34. Достоин памяти и эпизод, заключающей благодеяние, оказанное значительному лицу, имеющий отношение не к члену курии, но к тому, кто по происхождению принадлежал городу, множество раз выступал в процессах, отцу многих речей, составленных прекрасно, при отправлении должностей проявившему себя лучше отца в отношении подчиненных, и первых по значению, и вторых, и третьих. Против него клеветник пустил стрелу, из тех стрел, какие свойственны такому ремеслу, и молчание было названо недобросовестной речью.

35. Но тут этот человек, ненавистник несправедливости, выступил против клеветника, противопоставил лжи истину, порочности добродетель, злобе честность, и, что было справедливо, то и одержало верх, справедливое. А он поздравлял оправданного, город и себя, первого с оправданием, город с тем, что не лишился он такого гражданина, способствовавшего его славе, себя же с тем, что исхитил этого человека от беды, подобно тому, как Афина Геракла от Стикса.
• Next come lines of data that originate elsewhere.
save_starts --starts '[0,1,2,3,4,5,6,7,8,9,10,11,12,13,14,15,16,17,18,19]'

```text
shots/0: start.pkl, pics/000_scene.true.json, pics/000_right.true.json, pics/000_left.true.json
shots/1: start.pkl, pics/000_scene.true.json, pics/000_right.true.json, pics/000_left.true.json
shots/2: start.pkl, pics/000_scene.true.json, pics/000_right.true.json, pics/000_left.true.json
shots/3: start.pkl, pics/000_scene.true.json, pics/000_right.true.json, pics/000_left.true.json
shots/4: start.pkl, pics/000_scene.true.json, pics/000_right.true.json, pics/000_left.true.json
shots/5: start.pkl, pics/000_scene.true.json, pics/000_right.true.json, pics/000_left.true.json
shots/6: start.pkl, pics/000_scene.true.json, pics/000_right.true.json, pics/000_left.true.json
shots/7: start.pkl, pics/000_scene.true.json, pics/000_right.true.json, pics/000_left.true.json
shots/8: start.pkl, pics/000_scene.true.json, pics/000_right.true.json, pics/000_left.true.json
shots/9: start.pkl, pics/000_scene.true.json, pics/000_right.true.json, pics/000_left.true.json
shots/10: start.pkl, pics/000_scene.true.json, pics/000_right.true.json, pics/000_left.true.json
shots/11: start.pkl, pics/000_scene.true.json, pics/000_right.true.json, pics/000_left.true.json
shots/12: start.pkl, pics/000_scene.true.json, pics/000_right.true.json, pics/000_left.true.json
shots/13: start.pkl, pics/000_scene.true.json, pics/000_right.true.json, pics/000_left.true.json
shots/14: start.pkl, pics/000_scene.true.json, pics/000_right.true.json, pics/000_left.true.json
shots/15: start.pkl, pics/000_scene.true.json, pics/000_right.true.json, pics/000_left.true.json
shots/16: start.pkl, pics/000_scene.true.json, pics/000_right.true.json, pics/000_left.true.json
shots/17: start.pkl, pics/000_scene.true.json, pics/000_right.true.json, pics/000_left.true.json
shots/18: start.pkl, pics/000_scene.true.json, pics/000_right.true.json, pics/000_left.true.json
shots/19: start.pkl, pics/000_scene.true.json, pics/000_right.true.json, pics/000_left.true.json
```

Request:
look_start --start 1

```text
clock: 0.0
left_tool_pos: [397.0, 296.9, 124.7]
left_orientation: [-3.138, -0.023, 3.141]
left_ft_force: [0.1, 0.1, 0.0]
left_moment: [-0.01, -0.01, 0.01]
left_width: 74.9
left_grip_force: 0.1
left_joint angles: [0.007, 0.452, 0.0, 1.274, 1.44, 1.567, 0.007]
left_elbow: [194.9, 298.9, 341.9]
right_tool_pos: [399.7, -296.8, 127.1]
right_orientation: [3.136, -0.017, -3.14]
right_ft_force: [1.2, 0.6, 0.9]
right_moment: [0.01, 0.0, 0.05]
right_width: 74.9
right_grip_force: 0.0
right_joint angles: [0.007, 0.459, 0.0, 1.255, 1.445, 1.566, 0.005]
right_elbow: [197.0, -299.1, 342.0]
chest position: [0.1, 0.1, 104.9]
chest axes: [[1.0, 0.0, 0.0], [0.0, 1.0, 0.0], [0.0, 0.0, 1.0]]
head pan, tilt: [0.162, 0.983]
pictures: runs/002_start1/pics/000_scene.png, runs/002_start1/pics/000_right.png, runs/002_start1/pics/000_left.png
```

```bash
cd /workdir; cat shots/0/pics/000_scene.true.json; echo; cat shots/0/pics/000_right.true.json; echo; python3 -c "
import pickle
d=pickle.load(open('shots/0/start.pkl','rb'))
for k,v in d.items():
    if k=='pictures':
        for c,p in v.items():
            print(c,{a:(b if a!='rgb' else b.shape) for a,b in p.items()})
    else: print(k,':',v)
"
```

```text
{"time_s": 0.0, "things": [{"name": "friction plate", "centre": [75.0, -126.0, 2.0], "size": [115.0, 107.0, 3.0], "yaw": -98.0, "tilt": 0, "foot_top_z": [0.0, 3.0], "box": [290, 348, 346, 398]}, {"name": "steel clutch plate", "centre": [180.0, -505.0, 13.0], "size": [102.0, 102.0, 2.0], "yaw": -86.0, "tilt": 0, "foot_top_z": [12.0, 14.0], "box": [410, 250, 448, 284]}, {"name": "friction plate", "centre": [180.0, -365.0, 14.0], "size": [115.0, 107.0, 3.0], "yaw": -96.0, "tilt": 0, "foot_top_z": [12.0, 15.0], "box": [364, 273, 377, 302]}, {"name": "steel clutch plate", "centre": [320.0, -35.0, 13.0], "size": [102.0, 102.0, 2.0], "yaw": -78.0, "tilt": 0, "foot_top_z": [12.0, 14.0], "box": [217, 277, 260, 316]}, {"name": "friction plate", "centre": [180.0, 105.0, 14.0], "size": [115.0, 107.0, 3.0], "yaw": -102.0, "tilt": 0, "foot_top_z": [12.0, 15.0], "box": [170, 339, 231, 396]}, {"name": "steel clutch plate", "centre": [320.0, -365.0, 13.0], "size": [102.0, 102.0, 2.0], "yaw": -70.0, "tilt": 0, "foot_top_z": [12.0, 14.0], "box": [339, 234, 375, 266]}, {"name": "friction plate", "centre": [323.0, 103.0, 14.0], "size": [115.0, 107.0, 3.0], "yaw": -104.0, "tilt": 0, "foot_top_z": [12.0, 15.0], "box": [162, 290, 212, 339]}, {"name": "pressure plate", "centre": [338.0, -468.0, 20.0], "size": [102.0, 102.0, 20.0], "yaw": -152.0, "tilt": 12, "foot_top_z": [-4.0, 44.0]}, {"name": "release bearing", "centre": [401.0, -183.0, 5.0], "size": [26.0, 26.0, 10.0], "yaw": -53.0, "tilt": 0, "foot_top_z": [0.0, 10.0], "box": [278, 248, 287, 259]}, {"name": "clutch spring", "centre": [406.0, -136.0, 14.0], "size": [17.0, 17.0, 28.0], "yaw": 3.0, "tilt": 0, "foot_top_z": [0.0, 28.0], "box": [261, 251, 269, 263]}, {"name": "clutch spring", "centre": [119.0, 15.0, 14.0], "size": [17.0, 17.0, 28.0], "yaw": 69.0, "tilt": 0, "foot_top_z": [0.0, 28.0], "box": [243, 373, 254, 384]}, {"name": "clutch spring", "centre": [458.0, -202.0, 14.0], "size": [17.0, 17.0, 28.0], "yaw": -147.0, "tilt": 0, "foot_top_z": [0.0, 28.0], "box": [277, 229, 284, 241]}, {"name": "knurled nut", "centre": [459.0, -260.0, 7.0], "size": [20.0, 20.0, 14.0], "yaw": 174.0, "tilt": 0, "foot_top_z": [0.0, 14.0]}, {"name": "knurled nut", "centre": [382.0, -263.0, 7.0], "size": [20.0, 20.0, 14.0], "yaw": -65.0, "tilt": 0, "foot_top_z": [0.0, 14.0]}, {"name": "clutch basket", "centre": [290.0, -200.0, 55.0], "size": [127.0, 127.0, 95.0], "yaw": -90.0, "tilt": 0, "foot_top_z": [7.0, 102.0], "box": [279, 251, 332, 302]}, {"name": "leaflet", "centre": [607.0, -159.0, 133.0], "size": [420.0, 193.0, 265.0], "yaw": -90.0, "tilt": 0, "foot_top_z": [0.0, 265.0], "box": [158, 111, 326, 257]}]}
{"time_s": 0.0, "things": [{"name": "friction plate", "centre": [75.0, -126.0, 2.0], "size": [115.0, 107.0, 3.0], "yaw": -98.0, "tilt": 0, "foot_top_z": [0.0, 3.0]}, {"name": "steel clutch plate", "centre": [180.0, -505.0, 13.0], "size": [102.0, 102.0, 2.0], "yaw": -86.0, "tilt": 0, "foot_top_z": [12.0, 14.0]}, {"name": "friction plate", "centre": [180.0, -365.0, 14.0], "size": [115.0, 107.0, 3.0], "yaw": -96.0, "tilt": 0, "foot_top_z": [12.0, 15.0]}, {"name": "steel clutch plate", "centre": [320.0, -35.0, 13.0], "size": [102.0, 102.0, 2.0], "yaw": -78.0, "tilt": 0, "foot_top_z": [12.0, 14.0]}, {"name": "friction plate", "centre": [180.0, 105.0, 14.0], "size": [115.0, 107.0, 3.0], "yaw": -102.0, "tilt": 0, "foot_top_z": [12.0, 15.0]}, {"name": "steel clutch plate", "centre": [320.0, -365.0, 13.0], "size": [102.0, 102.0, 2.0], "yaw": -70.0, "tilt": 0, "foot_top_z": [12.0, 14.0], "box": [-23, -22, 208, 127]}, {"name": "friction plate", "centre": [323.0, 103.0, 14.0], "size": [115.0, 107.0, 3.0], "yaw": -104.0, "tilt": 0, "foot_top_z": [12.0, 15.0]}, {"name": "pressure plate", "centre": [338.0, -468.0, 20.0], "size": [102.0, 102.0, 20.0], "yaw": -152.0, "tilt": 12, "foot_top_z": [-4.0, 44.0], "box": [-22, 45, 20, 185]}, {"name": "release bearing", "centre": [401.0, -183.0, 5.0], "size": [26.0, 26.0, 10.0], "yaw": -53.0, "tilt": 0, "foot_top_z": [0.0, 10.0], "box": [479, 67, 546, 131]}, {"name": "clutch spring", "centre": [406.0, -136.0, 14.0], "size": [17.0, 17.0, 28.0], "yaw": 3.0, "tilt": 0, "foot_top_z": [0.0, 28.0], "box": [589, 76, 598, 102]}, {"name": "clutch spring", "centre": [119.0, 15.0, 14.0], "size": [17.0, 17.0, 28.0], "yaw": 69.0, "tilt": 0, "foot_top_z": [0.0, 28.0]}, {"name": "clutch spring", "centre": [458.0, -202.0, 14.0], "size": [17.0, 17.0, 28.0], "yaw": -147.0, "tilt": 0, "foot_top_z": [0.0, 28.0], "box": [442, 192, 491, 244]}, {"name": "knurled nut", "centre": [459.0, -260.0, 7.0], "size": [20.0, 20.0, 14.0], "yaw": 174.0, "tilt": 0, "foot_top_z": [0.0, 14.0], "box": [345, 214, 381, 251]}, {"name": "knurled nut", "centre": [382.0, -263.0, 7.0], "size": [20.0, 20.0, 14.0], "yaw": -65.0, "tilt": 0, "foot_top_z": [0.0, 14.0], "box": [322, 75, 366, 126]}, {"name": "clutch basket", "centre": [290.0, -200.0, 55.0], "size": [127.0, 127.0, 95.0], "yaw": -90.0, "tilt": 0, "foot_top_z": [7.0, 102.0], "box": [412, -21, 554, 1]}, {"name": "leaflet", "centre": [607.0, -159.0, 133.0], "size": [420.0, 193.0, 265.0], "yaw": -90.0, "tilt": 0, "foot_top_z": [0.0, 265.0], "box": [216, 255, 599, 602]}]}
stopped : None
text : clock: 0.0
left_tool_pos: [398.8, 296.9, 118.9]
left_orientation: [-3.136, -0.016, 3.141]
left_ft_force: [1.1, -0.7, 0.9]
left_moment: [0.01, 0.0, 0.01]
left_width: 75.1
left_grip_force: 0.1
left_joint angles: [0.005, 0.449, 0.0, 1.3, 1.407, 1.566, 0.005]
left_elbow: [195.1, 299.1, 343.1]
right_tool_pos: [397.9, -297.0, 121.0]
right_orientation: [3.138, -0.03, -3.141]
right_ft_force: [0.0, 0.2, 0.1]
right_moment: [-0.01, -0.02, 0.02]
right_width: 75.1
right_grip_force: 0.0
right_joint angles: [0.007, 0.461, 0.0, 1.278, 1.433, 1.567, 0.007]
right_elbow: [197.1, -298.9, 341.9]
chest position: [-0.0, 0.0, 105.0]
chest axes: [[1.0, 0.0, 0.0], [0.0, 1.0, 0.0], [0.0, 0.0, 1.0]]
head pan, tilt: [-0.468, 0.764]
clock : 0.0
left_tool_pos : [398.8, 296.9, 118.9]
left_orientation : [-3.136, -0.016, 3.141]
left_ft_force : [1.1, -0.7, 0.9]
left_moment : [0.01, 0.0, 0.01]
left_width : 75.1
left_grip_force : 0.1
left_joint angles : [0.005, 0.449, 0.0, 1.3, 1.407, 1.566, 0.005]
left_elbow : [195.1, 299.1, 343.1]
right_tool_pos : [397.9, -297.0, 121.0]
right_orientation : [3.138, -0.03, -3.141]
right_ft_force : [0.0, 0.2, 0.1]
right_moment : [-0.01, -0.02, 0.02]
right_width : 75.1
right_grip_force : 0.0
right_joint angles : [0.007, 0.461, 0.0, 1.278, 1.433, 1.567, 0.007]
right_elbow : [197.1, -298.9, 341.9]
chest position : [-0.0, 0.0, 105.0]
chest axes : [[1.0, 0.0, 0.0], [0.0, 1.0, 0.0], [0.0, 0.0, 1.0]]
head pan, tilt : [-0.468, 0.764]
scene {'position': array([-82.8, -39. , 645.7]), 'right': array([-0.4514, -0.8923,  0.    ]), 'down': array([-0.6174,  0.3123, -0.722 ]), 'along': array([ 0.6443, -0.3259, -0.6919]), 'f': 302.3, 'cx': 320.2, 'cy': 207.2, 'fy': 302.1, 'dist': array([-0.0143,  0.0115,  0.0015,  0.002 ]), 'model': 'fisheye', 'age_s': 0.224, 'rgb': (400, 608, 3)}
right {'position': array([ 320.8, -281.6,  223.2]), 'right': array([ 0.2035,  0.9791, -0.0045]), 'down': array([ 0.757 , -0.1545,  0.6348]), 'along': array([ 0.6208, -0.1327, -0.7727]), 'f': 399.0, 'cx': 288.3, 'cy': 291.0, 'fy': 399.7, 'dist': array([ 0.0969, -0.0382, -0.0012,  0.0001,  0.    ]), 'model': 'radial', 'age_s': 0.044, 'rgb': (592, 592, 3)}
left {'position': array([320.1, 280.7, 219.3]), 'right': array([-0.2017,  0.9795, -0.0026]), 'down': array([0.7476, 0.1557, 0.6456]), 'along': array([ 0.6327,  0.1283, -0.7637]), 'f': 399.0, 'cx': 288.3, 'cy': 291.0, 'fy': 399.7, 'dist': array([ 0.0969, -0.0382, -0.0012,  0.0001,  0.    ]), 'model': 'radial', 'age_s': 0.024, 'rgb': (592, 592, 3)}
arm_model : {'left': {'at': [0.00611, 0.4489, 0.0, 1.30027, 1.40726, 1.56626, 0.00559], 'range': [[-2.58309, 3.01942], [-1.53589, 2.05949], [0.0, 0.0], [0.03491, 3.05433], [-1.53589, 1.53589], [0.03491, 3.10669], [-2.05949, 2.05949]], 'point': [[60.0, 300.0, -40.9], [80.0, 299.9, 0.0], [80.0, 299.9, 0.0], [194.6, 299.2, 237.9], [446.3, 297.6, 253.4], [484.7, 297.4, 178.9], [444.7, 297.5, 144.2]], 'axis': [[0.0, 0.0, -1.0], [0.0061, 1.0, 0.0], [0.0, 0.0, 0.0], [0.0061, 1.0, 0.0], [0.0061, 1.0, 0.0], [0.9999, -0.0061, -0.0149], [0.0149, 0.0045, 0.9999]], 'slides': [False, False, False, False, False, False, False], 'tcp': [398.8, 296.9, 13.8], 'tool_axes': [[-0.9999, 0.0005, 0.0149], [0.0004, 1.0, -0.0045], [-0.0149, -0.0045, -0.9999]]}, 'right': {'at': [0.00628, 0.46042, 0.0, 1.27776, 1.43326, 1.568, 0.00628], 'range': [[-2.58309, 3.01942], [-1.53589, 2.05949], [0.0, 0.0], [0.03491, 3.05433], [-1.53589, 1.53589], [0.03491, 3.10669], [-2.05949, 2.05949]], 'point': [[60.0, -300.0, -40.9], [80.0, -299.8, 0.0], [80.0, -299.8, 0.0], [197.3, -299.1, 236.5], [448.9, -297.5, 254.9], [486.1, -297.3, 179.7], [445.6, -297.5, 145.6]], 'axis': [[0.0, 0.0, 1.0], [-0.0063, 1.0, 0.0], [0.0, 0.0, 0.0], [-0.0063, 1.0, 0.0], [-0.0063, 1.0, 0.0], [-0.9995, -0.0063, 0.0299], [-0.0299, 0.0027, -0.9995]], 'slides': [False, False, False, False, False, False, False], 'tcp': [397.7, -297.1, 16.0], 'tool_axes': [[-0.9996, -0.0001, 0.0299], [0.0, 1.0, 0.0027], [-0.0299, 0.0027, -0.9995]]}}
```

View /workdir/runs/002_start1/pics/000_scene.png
36. Хорошо. Так велико это благо, но каким он проявил себя для нас при получении указа о городе? Каким каждый из нас из коих кто не радовался ему больше, чем его душа. От трапезы, уже протягивая, говорят, руку к поставленным кушаньям [25], он оторвался для чтения, молил, чтобы поскорее пришел вечер, поскорее наступил день. В то же судилище он шел не с прежним лицом. Такой румянец был на нем. Он радовался спасению города не менее, чем если бы пришлось такой город взять вооруженною рукою.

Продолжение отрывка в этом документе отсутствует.